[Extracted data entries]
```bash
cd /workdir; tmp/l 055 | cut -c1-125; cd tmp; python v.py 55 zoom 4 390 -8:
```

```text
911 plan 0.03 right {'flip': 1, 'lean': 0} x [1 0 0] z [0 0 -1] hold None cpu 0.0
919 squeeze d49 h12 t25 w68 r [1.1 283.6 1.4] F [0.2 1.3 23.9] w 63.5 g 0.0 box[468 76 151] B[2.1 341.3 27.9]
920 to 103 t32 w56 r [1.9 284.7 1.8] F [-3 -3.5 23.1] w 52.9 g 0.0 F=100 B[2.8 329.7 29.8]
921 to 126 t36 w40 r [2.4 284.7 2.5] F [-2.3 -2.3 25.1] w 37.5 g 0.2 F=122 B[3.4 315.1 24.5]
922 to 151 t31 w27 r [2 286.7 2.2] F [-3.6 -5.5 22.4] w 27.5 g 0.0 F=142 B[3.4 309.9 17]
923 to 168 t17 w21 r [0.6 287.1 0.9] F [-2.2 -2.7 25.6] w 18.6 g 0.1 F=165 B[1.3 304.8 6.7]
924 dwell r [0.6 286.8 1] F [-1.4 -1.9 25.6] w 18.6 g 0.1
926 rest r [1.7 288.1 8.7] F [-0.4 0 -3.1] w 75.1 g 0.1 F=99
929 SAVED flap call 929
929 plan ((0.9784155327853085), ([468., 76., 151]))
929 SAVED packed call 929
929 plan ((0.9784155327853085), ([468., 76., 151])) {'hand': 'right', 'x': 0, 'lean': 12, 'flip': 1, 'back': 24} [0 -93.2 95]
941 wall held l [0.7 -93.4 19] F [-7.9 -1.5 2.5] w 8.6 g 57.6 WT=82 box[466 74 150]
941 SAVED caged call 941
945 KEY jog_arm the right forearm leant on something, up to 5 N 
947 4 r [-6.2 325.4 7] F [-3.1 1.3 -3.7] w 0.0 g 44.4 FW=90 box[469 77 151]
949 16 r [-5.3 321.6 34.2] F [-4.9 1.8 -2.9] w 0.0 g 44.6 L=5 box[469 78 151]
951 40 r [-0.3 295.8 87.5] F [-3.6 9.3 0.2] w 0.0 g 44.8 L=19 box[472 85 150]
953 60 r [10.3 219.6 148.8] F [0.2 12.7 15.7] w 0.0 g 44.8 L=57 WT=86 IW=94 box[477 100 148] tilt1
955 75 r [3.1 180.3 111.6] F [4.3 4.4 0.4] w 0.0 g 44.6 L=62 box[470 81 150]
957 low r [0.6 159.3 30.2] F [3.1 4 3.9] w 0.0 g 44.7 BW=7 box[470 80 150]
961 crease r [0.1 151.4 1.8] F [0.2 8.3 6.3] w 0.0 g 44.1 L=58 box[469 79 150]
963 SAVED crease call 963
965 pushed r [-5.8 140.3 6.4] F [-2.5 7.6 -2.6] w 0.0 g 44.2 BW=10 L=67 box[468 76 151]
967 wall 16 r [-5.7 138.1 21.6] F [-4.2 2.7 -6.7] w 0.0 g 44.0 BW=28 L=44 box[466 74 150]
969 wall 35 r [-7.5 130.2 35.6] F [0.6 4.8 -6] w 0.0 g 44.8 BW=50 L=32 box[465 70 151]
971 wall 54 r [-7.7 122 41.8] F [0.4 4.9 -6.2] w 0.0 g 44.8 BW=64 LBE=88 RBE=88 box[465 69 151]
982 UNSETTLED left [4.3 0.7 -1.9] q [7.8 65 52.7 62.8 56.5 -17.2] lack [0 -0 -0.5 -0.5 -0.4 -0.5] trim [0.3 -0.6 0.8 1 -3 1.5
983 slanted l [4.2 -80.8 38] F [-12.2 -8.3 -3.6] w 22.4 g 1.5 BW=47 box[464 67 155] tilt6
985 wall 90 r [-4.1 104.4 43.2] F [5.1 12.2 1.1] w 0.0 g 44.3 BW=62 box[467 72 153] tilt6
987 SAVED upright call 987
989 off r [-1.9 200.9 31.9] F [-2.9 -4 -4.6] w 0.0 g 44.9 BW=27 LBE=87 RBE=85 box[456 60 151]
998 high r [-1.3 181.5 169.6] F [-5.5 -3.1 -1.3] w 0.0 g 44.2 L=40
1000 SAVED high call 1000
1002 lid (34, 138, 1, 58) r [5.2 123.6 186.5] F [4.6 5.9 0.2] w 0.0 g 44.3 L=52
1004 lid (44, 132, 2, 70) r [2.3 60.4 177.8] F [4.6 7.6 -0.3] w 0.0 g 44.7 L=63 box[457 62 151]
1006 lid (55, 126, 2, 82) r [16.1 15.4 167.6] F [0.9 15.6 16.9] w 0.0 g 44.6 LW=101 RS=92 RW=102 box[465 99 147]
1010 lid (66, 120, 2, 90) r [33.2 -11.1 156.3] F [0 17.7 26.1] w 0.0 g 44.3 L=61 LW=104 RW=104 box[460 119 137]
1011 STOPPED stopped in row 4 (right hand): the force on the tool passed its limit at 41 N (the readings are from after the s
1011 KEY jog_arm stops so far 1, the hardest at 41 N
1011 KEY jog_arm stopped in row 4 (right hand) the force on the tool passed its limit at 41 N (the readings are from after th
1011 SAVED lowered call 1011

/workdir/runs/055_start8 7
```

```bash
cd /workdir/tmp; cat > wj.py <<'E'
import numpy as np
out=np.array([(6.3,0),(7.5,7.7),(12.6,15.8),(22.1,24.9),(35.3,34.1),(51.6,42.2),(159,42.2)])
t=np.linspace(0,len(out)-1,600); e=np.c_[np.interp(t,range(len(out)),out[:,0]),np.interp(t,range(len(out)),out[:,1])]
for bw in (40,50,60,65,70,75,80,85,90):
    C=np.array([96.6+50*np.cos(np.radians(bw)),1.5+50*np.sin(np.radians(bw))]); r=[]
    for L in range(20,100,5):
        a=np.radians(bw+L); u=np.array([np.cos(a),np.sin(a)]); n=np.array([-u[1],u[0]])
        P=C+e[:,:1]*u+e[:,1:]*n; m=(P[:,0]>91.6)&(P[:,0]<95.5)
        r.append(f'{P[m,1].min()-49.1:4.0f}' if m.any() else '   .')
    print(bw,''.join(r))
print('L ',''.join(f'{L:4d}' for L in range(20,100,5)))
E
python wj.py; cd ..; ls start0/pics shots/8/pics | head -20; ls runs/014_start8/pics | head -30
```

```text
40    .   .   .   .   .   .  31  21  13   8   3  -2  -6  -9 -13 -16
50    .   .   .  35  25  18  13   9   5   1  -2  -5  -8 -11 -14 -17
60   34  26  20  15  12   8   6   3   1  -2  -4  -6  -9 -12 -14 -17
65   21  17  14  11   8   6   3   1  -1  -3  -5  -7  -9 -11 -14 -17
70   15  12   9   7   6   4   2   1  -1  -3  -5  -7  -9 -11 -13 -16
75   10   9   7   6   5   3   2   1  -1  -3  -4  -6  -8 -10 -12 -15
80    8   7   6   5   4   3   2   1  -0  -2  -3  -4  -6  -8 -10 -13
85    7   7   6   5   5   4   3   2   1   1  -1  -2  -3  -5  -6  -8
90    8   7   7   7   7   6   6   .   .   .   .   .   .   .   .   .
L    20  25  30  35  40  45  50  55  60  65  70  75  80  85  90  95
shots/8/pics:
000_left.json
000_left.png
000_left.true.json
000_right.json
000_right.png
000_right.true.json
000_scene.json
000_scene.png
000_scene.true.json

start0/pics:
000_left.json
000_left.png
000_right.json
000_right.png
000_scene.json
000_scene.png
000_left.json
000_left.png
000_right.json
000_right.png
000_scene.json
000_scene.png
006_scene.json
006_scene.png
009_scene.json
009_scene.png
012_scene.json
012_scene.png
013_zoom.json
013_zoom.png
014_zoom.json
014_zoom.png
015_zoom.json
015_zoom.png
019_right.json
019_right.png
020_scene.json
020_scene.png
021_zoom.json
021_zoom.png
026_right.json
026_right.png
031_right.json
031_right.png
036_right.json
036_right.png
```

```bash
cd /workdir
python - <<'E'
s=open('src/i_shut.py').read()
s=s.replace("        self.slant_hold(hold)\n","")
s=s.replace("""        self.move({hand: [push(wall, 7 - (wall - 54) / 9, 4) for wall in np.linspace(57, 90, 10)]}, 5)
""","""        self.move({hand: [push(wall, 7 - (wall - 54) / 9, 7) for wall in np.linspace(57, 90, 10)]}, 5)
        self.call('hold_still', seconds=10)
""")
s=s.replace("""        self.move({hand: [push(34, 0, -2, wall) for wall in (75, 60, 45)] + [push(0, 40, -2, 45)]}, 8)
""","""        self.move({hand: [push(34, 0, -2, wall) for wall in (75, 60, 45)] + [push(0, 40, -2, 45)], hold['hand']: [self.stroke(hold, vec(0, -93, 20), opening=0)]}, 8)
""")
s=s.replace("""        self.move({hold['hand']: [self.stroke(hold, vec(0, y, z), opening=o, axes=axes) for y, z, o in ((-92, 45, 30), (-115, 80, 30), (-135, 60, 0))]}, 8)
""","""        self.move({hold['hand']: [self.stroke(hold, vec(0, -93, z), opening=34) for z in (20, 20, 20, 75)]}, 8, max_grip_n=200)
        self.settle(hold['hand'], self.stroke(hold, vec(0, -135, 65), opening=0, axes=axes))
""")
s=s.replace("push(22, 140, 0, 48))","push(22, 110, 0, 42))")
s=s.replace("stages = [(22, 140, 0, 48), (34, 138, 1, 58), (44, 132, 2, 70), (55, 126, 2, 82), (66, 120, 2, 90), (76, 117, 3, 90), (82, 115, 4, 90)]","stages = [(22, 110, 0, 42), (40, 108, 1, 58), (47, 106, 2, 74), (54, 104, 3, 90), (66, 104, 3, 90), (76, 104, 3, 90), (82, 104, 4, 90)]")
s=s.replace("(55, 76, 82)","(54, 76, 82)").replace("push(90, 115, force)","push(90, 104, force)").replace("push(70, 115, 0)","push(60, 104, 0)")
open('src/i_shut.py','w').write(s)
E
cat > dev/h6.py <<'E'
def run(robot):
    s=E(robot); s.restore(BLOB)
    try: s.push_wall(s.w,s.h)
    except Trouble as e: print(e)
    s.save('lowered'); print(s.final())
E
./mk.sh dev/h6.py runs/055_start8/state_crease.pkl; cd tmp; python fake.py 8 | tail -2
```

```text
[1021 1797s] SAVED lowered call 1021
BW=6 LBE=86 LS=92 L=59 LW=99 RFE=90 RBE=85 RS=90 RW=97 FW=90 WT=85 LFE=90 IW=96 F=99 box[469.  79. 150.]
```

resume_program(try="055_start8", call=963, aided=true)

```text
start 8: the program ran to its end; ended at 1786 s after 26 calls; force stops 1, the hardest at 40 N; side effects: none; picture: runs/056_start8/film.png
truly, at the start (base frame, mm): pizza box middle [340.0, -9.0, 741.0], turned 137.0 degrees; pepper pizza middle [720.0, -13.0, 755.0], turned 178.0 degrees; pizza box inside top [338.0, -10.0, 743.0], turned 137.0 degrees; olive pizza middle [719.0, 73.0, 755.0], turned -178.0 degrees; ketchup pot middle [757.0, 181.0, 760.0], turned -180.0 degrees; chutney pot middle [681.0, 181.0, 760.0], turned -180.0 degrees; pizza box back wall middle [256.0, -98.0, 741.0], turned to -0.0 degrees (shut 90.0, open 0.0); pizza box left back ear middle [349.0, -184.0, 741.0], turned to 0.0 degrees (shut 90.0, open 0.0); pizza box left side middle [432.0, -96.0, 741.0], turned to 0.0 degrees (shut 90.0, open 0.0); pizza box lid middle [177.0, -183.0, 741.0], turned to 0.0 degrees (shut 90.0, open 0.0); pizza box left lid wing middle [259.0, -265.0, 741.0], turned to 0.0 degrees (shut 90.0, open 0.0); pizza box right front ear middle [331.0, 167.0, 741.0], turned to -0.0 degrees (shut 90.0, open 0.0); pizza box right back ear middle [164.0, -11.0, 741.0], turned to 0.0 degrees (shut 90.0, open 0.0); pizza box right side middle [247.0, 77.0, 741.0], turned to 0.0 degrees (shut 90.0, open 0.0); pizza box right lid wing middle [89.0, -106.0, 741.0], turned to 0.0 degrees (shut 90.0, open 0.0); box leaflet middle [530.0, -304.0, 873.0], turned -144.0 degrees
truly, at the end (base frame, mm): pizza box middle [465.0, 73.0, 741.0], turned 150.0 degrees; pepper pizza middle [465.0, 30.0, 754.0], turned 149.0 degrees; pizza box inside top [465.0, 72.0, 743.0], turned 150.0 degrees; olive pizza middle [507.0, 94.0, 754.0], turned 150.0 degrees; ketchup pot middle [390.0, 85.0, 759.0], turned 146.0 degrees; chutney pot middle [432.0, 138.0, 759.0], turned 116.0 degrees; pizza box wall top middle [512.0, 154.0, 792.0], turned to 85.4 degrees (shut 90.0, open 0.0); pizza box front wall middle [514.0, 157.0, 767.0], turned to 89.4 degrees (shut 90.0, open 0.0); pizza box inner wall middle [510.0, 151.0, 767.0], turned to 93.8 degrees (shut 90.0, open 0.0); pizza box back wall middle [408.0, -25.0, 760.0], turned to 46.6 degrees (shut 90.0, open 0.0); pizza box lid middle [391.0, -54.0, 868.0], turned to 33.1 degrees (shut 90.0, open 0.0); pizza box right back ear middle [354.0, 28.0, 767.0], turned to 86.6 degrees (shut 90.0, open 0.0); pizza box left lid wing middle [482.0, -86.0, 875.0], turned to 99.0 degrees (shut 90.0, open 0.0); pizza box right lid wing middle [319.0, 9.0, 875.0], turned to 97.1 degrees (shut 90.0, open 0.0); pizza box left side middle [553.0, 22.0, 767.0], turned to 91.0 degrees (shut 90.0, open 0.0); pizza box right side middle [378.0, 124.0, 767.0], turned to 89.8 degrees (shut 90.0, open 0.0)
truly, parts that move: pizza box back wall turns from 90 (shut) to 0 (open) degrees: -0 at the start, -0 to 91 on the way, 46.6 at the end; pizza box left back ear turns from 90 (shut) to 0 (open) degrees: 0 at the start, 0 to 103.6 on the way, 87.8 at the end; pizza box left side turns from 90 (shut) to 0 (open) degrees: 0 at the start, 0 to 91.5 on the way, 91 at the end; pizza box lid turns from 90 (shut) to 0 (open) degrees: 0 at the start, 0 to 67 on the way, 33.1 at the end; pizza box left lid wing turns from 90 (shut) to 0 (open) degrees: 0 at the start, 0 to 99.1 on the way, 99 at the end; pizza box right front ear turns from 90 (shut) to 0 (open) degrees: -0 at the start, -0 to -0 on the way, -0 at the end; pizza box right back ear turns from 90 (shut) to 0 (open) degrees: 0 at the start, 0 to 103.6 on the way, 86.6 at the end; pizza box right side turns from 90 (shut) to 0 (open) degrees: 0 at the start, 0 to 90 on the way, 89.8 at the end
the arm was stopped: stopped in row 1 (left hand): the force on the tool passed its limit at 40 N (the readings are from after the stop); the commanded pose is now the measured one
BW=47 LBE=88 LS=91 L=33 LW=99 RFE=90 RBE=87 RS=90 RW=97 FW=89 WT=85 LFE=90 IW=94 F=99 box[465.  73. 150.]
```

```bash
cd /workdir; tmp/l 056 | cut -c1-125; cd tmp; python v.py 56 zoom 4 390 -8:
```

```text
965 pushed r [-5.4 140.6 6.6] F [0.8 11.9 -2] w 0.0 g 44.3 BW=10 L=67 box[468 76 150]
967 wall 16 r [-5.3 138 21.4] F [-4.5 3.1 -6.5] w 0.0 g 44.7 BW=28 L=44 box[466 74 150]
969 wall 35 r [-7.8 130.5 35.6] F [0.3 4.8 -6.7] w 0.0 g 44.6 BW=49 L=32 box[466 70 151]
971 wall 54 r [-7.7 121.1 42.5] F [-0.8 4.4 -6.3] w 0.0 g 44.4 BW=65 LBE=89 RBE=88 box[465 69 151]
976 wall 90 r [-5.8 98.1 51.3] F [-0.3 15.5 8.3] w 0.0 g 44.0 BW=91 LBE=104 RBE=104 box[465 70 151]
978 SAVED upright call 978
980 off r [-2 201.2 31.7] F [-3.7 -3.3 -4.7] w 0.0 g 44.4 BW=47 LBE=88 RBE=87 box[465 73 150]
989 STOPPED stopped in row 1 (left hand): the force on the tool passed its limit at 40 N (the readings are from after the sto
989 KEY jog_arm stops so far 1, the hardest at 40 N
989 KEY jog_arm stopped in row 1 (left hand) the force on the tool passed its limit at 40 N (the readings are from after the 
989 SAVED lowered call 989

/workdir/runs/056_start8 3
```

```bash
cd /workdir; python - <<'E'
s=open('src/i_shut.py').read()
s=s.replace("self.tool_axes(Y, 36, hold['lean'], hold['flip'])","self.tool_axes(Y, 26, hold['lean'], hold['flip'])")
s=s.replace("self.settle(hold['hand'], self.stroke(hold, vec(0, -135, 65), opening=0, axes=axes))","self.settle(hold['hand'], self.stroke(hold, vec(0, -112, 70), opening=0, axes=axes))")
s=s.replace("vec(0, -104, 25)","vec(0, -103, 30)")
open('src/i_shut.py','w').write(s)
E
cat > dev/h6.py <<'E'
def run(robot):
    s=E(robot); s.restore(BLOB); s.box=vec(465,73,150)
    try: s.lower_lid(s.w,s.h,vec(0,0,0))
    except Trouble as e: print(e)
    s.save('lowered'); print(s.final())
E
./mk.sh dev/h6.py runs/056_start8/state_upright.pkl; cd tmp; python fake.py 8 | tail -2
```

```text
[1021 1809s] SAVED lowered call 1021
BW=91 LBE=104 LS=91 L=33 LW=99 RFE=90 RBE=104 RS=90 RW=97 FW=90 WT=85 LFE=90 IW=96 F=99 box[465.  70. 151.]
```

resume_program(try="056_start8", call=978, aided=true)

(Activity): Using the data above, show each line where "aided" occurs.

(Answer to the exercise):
resume_program(try="055_start8", call=963, aided=true)
resume_program(try="056_start8", call=978, aided=true)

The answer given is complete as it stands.